Pandora’s Box

Hetti Varnei
3 min readApr 25, 2022

I’ve learned not to confide in people I haven’t known for fewer than two years. That is to say that I am not a closed book, or prude, or anything of a prim nature. I’m introverted, creative and downright bawdy. But my online presence is phantom-like and the deeper, human, private stuff, the dreams and goals, the Jungian shadows, the vulnerabilities I’ll let out with caution only after a person has proven their worth. Two years is about enough time to vet a mask that will slip, if the charm is false, if there are hidden edges that can cut me, an acid tongue and meanness if I don’t give up what another wants, or if there are serious financial or personality issues. If a person has the patience for two years of meeting each of the layers I open upon my terms, then they’re in.

The Great Manipulator wasn’t patient, and he could see from a long way off I hadn’t been taught boundaries, I was just so good mannered and polite, and he had just the excavating machine for that.

He was voracious, entertained a literal stalking fixation with my past. I spent my time and energy defending my good name. I had no privacy on my calls, my chats were being hawked, the length of time spent on the phone vetted. And I had no physical privacy — he was always there, whenever I went to town on foot he’d follow me, just appear out of nowhere. Surprise! I couldn’t even take a shit in peace, if I locked the toilet door, who was I talking to? When he installed a spyware app that cloned my chats I didn’t know straight away, but at least it gave me bathroom privacy. He broke into my phone and computer and took screenshots of emails, messages and chats and photos from months and even a decade before I’d even met him, digging up things I’d forgotten I’d had. At odd times, for drama’s sake, he’d send these screenshots to me.

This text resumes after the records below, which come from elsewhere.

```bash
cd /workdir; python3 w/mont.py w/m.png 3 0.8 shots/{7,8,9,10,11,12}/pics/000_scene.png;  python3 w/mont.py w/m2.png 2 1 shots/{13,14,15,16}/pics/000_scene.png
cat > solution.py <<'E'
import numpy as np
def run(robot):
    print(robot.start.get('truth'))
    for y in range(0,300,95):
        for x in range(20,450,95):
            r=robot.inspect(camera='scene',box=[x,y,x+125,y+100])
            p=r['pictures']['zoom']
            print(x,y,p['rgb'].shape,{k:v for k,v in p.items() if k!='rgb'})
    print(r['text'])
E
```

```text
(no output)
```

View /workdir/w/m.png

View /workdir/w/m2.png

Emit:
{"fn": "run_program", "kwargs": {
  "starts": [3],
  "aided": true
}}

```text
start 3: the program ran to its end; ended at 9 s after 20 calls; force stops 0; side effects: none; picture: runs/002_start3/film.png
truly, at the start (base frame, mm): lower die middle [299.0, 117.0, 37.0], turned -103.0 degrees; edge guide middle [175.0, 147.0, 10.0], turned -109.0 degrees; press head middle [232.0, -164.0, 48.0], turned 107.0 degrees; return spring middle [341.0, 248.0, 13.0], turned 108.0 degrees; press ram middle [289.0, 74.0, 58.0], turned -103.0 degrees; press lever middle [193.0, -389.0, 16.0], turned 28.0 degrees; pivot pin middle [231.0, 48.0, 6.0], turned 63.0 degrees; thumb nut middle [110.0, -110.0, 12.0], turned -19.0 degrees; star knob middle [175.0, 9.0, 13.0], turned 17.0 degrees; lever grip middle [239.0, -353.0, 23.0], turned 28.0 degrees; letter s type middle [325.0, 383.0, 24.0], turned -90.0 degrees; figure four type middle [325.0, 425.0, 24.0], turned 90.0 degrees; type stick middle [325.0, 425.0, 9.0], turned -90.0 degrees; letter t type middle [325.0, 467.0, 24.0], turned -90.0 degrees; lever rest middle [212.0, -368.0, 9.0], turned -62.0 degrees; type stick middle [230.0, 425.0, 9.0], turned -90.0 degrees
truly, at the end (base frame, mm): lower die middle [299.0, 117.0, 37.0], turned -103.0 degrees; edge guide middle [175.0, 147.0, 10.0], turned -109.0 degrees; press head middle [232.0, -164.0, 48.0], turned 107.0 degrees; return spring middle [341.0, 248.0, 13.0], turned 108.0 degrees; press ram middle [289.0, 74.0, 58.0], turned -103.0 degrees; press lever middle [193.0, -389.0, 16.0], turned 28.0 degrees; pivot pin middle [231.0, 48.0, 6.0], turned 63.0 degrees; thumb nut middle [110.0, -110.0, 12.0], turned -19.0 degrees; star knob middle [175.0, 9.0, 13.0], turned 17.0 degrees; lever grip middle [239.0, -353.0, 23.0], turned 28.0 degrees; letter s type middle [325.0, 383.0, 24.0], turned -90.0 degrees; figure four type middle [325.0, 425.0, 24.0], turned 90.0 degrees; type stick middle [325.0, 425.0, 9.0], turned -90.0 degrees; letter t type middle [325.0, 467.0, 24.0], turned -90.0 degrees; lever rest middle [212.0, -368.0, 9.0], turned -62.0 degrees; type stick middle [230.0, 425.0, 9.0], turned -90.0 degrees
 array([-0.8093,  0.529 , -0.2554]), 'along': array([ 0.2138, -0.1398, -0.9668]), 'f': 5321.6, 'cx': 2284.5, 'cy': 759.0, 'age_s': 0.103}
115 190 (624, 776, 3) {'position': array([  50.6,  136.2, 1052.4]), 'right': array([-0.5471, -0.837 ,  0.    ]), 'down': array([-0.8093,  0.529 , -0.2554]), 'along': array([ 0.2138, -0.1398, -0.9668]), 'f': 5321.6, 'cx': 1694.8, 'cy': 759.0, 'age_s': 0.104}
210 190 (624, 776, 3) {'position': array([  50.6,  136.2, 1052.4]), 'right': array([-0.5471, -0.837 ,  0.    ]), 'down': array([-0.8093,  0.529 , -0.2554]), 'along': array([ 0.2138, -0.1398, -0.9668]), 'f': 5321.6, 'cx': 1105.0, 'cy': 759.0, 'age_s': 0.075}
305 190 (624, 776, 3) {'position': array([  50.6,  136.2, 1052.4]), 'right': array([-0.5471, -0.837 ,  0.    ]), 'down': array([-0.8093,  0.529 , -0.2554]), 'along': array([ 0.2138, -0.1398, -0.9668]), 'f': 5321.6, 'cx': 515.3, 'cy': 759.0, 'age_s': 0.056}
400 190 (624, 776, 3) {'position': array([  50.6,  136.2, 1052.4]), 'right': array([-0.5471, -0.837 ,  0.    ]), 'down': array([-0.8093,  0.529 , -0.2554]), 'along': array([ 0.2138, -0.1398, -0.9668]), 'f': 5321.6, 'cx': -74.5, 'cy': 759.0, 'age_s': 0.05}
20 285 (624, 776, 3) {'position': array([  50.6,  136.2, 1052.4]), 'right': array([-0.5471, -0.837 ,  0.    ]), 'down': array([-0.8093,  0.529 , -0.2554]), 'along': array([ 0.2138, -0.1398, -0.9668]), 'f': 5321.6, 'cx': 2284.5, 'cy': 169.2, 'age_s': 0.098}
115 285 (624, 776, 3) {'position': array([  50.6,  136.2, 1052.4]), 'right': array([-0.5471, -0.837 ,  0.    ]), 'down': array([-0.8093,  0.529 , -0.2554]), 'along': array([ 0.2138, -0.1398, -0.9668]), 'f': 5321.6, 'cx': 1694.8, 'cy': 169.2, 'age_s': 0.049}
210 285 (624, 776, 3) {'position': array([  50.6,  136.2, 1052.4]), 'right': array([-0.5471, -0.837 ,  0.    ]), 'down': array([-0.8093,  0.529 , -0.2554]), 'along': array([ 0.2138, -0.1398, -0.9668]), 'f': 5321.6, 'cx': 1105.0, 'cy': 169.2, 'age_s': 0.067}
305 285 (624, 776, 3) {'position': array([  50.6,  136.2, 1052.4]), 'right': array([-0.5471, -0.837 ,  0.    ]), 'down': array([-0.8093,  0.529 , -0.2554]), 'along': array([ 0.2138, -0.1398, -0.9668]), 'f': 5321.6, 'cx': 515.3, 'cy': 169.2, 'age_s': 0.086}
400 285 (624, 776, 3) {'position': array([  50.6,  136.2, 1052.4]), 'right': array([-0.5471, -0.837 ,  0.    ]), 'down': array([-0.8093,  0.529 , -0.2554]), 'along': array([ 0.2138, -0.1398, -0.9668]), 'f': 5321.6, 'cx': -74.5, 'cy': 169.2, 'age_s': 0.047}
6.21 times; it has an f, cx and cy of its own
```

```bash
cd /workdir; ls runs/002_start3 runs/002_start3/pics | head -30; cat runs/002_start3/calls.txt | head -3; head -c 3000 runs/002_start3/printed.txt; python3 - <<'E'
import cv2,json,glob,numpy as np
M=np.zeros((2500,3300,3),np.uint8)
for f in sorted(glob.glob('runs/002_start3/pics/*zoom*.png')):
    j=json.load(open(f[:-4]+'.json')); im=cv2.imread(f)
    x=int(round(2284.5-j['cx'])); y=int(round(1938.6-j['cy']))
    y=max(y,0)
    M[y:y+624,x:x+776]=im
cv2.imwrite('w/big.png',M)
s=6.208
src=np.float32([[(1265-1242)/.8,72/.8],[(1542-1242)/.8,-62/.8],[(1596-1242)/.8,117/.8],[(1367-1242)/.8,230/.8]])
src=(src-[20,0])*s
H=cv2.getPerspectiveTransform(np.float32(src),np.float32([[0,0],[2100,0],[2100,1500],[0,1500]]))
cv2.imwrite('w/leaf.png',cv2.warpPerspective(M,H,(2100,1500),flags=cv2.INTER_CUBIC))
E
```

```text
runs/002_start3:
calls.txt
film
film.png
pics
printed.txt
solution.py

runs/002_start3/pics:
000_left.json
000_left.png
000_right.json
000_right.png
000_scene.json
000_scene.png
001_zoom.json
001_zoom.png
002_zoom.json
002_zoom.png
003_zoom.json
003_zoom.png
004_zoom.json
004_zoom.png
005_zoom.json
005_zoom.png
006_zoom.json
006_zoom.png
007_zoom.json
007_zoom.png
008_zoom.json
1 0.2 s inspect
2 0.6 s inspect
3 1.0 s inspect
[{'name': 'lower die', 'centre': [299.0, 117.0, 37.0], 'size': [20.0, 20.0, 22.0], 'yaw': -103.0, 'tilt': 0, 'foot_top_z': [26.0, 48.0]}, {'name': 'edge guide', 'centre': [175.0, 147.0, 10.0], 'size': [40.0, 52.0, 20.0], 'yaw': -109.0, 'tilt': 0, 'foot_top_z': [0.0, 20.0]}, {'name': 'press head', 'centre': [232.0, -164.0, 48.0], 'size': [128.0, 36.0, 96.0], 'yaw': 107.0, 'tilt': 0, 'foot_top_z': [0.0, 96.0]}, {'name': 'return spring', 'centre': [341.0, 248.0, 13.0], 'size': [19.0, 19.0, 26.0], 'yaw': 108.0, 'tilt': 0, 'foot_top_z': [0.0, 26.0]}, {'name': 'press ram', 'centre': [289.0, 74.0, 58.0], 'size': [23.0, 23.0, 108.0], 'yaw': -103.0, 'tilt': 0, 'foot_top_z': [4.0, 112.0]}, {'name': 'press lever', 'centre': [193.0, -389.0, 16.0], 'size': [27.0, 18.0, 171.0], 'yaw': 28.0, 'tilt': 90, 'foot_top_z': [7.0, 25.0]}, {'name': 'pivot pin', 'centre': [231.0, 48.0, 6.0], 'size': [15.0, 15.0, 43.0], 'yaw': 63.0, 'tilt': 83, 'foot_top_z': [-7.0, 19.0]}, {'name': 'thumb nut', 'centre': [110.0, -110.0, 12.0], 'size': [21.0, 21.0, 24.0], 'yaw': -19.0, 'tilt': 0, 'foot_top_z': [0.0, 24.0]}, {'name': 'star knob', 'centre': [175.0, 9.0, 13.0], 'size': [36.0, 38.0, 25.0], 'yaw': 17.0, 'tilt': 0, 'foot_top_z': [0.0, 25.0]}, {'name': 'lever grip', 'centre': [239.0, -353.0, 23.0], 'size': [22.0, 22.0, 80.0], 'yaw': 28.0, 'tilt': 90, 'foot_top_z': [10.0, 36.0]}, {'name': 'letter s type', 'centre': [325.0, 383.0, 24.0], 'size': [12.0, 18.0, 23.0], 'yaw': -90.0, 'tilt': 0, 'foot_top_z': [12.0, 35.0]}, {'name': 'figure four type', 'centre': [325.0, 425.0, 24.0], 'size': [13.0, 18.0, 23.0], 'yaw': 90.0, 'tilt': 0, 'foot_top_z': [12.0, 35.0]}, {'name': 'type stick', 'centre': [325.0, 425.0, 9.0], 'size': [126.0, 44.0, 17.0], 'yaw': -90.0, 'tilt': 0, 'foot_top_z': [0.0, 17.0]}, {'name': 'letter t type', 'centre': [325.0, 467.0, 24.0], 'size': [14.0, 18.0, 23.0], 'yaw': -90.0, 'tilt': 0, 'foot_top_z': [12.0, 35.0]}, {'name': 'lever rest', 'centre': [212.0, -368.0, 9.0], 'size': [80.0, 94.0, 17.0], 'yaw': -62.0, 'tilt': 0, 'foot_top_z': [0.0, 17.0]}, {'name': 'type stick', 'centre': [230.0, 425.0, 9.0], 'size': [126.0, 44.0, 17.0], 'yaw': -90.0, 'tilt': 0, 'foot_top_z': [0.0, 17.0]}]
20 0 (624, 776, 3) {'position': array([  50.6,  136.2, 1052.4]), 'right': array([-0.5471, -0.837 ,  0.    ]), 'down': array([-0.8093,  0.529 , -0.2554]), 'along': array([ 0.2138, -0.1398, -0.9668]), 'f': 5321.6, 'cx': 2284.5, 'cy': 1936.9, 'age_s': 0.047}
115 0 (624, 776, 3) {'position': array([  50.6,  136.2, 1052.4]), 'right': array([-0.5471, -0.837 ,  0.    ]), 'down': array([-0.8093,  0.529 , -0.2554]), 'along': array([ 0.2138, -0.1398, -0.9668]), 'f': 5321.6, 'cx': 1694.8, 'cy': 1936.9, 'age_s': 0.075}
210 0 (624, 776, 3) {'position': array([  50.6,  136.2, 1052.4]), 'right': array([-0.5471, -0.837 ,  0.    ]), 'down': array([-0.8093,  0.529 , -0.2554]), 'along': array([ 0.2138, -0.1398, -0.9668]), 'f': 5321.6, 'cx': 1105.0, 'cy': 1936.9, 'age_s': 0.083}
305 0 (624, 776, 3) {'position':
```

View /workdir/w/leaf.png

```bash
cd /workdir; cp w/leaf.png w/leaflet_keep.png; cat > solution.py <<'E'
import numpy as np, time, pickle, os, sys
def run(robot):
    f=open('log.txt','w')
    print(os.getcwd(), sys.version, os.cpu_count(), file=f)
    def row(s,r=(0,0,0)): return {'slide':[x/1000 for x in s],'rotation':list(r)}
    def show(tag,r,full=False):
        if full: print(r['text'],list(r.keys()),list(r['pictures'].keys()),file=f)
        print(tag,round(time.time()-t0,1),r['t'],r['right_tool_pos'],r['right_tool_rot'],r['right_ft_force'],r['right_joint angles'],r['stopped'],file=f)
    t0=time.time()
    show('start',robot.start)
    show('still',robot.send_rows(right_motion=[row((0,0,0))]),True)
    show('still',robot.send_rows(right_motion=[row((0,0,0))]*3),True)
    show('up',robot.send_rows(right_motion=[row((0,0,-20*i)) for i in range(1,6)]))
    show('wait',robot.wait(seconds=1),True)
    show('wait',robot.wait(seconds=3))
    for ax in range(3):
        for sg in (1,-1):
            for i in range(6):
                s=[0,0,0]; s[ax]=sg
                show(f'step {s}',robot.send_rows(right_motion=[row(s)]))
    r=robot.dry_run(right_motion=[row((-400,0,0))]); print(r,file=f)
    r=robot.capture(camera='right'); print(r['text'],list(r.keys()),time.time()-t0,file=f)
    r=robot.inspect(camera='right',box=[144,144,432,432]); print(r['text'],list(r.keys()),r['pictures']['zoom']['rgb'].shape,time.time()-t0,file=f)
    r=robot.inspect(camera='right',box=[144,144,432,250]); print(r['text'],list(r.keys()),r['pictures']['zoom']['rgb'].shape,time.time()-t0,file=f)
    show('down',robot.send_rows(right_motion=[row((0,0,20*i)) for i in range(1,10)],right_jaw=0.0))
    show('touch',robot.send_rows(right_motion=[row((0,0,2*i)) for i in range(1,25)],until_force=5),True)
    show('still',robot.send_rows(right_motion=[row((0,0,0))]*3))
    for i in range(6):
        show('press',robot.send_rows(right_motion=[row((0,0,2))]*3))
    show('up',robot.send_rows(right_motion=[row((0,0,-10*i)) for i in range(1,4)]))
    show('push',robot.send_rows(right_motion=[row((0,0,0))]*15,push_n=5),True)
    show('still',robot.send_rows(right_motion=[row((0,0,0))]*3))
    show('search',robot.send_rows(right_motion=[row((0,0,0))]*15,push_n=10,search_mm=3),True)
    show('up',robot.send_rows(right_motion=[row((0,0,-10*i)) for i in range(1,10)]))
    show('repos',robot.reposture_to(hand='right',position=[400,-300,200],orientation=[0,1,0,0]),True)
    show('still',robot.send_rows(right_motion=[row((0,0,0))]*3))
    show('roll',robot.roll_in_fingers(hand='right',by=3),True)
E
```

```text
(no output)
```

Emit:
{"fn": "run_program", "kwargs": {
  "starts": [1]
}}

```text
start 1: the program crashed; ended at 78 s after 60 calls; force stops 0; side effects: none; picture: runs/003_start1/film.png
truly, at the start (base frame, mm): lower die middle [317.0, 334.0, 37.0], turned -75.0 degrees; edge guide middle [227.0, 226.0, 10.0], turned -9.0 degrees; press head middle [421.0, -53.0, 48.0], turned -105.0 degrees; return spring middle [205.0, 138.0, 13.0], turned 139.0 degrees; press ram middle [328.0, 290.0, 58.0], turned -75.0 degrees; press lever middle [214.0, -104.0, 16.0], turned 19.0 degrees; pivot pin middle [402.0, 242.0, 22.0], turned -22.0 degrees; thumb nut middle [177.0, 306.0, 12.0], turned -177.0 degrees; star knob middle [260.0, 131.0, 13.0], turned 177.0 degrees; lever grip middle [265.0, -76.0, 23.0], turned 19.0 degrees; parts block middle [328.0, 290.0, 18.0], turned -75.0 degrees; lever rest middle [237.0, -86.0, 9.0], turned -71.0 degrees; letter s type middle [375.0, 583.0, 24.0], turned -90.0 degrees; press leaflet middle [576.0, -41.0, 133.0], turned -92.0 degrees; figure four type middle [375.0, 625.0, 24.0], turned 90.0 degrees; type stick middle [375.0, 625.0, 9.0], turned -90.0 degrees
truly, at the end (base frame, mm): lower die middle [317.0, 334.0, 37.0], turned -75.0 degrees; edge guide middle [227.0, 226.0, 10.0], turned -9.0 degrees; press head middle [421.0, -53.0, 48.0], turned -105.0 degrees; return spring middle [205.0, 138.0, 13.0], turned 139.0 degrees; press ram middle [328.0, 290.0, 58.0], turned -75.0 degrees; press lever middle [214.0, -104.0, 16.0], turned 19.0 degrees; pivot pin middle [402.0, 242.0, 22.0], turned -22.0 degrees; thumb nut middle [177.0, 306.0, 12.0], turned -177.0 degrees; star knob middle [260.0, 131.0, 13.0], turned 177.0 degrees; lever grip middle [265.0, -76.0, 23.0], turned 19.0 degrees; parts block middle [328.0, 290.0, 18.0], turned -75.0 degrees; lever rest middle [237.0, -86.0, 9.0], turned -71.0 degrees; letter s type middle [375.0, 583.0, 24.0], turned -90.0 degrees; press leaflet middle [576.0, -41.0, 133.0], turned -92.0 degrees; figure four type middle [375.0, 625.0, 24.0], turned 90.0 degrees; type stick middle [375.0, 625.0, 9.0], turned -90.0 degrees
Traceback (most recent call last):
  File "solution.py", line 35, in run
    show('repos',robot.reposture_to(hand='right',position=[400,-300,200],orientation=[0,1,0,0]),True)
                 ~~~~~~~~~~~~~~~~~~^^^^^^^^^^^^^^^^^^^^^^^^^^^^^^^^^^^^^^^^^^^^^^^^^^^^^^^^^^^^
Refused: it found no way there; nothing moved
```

He created a DIY version of my past:
Where did I go with this person? How many orgasms did I have with them?
How come I didn’t go/do/see this with him?
I give all the wrong people everything and him nothing…

Whatever I answered he would say I was telling him lies and, hating to be called a liar, I would have to dig through all that upended muck on a daily basis, for hours at a time to try to prove myself.

For what? Round and round we went.

Trying to understand this behaviour was maddening, frightening, and exhausting from the justifications alone, trying to understand the whys of it all (a subject of which I’ll post about in another article) and it was where I should have disconnected. Instead, I researched what I was doing wrong.

During the first few attempts of hasty searches I learnt about a condition I’d never heard of: retroactive jealousy. That eventually led me to narcissistic personality disorder. My stomach contracted when I read the list of traits. I did the online quiz, then another, and another. And this little people-pleaser learnt that telling someone about me had been my Pandora’s Box — something dreadful I only just managed to close the lid on in time. I’d glimpsed what this malignant narcissist really was, showing up in the reflection of the lid, overlooking with glee all the sharp-edged things in my vulnerability that he could use to flay me more than he already did. As it was, the little I did say became the Kafkaesque foundations of the shame and hell this monster created for me.

It wasn’t me: that was the one thing I grabbed for sanity. Once I knew, it dawned on me precisely how much danger I was in. I was in another country, he was from a seriously patriarchal culture and religious background, and that playing slow and compliant was the only resource foothold I had to get out of there in one piece.